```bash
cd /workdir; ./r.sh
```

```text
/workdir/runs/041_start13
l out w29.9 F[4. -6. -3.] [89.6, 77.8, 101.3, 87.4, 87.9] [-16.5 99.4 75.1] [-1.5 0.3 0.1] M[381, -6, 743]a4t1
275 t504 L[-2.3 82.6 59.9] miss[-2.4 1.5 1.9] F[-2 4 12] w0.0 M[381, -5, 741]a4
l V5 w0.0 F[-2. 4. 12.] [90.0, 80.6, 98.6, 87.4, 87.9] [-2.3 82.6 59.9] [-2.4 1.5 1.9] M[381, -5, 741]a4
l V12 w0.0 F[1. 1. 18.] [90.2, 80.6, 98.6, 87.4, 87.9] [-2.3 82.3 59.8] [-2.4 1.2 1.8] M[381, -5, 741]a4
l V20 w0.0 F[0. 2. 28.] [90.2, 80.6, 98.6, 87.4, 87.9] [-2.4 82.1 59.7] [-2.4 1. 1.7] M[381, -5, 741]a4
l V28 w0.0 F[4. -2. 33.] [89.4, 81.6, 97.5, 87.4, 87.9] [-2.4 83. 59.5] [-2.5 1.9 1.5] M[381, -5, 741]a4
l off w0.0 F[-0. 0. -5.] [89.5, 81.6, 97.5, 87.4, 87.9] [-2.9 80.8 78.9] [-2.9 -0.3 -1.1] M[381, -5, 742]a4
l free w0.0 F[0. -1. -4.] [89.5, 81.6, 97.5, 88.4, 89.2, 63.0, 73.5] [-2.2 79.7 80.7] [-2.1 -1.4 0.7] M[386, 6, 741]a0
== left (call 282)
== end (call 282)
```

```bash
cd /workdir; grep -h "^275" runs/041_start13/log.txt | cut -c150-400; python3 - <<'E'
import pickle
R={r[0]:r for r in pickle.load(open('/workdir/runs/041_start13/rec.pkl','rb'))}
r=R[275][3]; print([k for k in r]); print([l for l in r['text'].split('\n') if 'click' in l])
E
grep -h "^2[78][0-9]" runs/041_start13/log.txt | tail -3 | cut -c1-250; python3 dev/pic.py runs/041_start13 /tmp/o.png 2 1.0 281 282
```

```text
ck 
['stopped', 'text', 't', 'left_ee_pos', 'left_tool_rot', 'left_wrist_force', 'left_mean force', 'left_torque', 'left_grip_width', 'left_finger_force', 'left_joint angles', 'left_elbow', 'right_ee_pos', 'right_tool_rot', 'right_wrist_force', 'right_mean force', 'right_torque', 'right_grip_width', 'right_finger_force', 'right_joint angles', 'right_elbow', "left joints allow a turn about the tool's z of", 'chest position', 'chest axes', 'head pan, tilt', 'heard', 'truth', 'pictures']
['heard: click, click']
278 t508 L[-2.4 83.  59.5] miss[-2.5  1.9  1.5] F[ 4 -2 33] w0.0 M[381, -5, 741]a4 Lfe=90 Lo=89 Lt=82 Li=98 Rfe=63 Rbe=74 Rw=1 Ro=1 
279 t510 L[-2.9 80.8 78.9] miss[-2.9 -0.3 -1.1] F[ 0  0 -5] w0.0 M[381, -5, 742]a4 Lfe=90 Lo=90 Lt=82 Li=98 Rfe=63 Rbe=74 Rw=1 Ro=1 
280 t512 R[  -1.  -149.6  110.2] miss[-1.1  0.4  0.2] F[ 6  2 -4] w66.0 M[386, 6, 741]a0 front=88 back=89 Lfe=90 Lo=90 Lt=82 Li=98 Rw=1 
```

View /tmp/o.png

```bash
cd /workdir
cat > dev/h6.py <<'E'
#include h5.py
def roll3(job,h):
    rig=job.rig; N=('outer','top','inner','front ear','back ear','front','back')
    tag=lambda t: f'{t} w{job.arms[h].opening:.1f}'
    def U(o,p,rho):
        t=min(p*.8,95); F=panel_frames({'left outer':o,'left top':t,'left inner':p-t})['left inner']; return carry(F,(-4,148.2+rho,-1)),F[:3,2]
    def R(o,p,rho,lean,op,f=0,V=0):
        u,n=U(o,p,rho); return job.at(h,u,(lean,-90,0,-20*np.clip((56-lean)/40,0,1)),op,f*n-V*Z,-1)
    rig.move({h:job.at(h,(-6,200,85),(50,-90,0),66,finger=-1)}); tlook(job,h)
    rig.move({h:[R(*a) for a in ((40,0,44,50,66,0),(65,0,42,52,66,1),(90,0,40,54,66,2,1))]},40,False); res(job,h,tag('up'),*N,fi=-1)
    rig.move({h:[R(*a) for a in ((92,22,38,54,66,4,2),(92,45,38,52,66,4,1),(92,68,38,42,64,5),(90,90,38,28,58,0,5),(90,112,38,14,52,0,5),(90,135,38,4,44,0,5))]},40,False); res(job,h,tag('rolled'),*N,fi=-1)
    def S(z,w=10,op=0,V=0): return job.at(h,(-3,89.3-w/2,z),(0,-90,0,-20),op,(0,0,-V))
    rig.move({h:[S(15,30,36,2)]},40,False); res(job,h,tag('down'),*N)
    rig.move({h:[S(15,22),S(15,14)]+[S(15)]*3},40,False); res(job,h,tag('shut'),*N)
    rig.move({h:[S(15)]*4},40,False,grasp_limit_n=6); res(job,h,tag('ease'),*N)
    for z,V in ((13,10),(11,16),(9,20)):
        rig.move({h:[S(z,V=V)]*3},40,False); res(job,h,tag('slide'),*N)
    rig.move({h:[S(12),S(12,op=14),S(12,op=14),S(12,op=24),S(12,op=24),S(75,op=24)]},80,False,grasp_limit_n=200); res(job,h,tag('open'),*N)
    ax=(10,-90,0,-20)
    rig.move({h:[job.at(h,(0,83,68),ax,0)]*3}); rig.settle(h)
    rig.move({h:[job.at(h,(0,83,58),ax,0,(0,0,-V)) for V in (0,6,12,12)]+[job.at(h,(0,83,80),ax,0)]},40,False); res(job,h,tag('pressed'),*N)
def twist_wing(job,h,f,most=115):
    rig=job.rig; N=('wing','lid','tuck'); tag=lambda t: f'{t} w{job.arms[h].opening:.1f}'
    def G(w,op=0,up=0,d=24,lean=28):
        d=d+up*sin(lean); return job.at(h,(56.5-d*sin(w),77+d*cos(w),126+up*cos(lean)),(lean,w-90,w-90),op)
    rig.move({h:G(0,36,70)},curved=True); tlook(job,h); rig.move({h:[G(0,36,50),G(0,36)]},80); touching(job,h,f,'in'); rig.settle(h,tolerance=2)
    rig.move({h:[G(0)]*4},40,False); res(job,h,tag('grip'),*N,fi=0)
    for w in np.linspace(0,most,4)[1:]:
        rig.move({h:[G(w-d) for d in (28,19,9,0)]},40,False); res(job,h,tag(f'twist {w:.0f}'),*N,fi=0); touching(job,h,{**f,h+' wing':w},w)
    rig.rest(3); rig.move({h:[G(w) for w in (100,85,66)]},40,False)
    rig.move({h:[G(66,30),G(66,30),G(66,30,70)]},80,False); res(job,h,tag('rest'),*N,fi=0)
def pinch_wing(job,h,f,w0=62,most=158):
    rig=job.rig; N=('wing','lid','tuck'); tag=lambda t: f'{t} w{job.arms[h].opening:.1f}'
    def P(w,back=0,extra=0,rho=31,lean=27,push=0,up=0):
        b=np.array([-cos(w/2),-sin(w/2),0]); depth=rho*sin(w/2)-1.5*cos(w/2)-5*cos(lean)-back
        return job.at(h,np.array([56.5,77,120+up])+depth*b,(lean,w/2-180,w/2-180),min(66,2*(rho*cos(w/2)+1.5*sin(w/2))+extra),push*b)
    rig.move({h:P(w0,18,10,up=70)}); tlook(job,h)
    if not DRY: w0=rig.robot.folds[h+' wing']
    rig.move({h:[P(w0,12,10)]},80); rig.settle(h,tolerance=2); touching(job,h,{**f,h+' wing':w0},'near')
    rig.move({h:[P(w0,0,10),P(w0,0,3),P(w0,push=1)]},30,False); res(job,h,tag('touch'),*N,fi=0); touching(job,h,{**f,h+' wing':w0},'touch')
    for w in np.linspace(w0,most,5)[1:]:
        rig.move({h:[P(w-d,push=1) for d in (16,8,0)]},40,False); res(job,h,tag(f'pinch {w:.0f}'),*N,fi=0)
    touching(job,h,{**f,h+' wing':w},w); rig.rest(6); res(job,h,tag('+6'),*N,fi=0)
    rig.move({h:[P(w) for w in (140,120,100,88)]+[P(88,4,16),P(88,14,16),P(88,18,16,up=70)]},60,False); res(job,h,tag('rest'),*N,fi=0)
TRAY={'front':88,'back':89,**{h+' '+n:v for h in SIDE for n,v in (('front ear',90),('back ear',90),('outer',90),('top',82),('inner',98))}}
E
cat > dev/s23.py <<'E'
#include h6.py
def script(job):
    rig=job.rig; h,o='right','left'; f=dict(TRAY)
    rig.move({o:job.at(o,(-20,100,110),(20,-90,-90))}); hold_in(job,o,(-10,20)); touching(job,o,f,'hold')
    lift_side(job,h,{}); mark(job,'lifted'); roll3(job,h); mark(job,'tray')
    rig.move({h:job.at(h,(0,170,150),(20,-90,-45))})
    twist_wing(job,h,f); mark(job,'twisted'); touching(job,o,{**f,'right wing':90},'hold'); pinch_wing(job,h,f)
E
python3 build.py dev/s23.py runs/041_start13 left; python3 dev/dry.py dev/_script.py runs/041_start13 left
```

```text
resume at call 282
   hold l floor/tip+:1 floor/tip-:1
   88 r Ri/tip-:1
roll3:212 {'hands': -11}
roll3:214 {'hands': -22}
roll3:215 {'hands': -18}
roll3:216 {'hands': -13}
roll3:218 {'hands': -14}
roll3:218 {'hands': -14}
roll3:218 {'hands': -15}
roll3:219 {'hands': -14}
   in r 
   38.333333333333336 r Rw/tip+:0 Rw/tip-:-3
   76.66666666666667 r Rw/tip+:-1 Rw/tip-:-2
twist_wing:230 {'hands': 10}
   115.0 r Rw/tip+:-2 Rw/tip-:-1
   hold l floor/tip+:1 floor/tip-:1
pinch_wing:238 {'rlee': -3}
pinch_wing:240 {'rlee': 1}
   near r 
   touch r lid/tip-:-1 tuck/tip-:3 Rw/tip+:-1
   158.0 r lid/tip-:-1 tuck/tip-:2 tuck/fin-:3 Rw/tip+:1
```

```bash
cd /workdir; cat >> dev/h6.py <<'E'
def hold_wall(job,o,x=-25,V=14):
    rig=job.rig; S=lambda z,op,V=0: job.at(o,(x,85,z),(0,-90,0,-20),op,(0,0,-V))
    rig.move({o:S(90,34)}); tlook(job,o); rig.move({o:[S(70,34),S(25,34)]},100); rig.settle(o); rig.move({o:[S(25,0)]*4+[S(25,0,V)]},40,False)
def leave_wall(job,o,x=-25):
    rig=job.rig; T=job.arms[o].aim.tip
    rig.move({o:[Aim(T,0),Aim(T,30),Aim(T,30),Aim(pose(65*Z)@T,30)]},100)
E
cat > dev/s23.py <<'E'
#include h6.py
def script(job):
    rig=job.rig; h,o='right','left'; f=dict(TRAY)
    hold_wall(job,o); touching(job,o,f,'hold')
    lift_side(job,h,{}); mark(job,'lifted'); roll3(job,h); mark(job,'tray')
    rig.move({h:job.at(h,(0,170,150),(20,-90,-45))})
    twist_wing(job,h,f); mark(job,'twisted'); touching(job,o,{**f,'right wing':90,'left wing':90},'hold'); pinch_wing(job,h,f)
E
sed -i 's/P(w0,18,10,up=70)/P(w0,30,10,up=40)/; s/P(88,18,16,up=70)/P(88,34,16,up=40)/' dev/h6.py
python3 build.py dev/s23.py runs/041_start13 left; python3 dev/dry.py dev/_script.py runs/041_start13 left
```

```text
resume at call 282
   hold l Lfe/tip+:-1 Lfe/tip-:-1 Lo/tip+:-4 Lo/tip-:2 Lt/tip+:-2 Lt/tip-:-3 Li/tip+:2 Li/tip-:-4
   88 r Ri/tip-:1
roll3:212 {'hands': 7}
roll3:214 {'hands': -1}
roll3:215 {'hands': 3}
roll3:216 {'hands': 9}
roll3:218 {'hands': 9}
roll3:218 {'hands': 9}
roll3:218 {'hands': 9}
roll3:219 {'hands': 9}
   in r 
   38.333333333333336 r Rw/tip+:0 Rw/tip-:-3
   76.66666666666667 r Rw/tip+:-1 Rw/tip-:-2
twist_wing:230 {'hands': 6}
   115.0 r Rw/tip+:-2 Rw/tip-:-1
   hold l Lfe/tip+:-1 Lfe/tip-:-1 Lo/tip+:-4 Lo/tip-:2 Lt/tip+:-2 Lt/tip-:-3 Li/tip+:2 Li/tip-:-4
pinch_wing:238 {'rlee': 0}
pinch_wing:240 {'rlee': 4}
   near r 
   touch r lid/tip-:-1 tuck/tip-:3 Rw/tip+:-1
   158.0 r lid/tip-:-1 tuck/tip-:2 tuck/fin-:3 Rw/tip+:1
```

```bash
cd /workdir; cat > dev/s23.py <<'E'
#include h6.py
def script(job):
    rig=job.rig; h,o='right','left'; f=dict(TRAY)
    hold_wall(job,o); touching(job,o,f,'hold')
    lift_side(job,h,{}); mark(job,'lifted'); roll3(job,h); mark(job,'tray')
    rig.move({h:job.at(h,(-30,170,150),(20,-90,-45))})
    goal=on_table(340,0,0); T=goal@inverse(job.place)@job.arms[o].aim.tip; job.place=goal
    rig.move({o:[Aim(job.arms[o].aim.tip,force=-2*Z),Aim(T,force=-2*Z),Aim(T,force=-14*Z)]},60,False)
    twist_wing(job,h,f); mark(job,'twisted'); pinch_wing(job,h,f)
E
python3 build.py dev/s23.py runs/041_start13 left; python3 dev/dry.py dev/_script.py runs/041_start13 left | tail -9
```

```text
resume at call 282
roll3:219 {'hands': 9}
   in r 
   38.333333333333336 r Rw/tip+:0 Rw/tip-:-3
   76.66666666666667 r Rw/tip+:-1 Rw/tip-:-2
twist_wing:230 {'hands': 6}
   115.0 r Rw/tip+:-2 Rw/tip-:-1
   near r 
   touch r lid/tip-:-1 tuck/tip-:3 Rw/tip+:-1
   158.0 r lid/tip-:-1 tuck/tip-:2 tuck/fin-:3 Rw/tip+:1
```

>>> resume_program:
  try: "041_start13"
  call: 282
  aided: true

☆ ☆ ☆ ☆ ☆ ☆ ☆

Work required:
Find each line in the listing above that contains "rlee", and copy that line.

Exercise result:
pinch_wing:238 {'rlee': -3}
pinch_wing:240 {'rlee': 1}
pinch_wing:238 {'rlee': 0}
pinch_wing:240 {'rlee': 4}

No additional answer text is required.